Publication details for Prof. Dave SelbyHarris, N.B., Mnich, C.A., Selby, D. & Korn, D. (2013). Minor and Trace Element and Re-Os Chemistry of the Upper Devonian Woodford Shale, Permian Basin, West Texas: Insights into Metal Abundance and Basin Processes. Chemical Geology 356: 76-93.
- Publication type: Journal Article
- ISSN/ISBN: 0009-2541 (print)
- DOI: 10.1016/j.chemgeo.2013.07.018
- Keywords: Black shales, Hydrocarbon source rocks, Paleoceanography, Redox conditions, Trace elements, Frasnian-Famennian boundary.

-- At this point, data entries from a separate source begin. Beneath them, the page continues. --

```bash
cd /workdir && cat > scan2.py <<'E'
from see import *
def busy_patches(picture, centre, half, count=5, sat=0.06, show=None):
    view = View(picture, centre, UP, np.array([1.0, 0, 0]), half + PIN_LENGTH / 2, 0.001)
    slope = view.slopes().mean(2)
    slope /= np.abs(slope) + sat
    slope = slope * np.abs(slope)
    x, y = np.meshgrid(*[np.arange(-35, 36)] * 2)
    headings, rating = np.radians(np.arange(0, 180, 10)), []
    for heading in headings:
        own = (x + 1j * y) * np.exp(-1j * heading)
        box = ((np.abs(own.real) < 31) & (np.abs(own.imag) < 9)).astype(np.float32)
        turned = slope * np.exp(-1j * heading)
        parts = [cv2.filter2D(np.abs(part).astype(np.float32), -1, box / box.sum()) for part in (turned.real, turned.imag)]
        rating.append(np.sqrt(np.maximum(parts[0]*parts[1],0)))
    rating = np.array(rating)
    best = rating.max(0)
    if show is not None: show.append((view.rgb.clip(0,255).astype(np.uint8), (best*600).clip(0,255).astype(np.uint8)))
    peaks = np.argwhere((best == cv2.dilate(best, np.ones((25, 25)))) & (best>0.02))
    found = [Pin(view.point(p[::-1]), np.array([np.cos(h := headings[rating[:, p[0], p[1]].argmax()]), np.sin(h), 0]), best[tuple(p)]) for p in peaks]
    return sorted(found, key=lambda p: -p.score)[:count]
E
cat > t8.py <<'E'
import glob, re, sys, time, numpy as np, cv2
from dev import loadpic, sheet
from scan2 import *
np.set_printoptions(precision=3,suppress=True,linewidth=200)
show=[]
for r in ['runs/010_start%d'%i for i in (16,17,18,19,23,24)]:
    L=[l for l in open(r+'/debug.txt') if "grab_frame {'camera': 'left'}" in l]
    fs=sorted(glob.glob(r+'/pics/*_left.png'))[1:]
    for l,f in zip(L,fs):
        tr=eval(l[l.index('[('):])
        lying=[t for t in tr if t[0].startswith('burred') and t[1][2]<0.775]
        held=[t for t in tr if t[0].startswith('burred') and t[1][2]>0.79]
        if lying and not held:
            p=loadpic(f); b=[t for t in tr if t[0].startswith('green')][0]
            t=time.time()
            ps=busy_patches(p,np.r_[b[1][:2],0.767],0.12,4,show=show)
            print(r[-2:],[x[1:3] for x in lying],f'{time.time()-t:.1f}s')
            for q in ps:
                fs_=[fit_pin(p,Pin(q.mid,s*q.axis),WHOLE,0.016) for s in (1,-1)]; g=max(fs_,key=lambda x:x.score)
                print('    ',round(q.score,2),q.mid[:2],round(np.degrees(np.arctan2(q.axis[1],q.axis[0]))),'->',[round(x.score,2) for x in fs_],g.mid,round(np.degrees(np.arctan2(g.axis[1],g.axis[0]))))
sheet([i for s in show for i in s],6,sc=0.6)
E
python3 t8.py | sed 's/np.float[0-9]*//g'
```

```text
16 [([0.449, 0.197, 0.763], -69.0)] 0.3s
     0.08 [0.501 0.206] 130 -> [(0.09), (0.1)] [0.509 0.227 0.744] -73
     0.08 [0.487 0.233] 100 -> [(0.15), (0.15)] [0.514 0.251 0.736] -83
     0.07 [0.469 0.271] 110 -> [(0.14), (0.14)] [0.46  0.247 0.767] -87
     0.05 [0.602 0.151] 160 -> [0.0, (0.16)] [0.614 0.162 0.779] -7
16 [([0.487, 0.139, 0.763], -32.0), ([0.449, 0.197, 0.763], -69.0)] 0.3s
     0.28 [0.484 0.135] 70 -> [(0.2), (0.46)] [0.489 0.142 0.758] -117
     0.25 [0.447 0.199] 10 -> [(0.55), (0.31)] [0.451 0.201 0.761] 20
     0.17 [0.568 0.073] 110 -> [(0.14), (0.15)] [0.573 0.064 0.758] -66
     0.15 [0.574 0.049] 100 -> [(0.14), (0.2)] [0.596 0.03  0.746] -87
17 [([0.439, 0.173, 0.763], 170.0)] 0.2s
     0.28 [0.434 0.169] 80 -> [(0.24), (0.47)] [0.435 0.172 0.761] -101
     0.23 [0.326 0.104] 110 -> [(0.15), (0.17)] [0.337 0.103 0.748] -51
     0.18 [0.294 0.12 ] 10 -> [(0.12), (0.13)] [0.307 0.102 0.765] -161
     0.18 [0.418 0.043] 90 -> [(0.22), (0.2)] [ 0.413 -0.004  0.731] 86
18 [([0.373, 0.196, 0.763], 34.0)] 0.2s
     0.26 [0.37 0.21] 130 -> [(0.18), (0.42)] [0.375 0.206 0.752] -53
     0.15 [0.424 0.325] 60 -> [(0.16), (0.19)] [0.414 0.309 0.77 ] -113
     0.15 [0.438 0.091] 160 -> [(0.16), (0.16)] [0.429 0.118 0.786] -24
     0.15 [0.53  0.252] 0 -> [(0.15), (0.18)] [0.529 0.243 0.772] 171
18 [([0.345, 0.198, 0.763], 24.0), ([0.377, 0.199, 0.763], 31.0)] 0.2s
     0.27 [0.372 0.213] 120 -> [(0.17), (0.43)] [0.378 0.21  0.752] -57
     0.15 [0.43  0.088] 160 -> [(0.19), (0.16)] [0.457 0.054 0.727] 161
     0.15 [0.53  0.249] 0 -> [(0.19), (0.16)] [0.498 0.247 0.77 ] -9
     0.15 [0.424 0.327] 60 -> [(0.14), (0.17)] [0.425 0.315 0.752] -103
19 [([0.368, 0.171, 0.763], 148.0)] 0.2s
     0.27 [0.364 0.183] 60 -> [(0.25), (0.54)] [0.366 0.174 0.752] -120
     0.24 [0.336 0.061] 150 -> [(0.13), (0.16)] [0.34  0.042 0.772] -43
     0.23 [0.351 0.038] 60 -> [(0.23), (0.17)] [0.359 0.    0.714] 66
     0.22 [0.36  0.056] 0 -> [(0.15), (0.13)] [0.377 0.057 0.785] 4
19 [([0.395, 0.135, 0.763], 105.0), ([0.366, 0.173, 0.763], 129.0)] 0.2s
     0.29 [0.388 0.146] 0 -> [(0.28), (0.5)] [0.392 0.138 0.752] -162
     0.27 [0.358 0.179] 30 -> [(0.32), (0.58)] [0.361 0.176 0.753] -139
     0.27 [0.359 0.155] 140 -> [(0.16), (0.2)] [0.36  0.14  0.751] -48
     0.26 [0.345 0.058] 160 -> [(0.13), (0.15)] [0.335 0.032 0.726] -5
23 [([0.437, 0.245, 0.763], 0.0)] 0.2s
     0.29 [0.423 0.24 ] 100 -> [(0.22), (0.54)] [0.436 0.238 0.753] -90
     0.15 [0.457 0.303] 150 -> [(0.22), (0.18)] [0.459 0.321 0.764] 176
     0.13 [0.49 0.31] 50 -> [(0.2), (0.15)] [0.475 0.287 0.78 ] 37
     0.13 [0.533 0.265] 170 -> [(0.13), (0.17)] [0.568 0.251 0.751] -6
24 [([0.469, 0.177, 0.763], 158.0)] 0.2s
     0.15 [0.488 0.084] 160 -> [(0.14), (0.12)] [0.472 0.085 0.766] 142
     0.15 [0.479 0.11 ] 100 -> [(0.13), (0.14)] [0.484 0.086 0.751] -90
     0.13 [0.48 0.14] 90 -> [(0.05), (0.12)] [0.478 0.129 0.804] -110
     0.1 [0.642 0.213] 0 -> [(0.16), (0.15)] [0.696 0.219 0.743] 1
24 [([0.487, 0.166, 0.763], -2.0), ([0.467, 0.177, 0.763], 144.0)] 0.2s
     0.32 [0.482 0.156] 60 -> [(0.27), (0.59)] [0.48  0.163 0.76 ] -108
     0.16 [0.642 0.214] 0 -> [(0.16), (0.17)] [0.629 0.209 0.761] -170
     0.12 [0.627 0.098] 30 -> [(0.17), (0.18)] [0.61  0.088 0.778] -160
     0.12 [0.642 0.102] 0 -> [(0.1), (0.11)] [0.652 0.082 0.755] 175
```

- Further publication details on publisher web site
- Durham Research Online (DRO) - may include full text
Author(s) from Durham
The trace and minor element and Re–Os geochemistry of the Upper Devonian Woodford Shale are analyzed in order to characterize elemental abundances, to identify associations among trace elements and to constrain paleoceanographic conditions and depositional processes. This organic-carbon-rich mudstone in the Permian Basin, west Texas, is a major source of hydrocarbons in the basin and is coeval with many other Upper Devonian shales in North America.
The Woodford lacks enrichment in many trace metals. Only Mo, U, S and Se are significantly enriched. Other redox sensitive elements are depleted or similar to average shale composition, including Pb, Bi, Cr, Ti, Cu, Zn, Co, and V. Elements associated with granitic sources such as rare earths, Th, Ce, and TiO2 are also depleted relative to average shale; this appears to be related to be a source control. A strong basin reservoir effect is noted among several redox sensitive elements, including Mo, Cu and Ni, which largely accounts for the depletion. Dilution by biogenic silica had an additional effect on metal concentrations. Multivariate factors analysis identified associations between elements, including groupings of: rare earth elements; elements enriched in granitic crust; silica, varying antithetically with elements in carbonate minerals; organic carbon, Mo and U; V; phosphate; Fe and S. Noteworthy among the results are the different behavior of redox-sensitive elements, suggesting different precipitation mechanisms or varying dependence on reservoir effects.
A strong redox effect is noted in the TOC/Ptot ratio at approximately the Frasnian–Famennian boundary, indicating an abrupt transition to an anoxic column boundary that coincides with a short-term significant fall in sea level. This suggests that anoxia was induced by isolation of the basin from the global ocean. However with the exception of the uppermost Famennian, initial 187Os/188Os values determined from Re–Os geochronology for the Permian Basin are similar to correlative sections of the Appalachian and Peace River Basins of North American and the Rhenohercynian basin of Europe. This indicates that although the Permian Basin became restricted during the upper Devonian and early Mississippian, ocean connectivity remained between regional and global basins.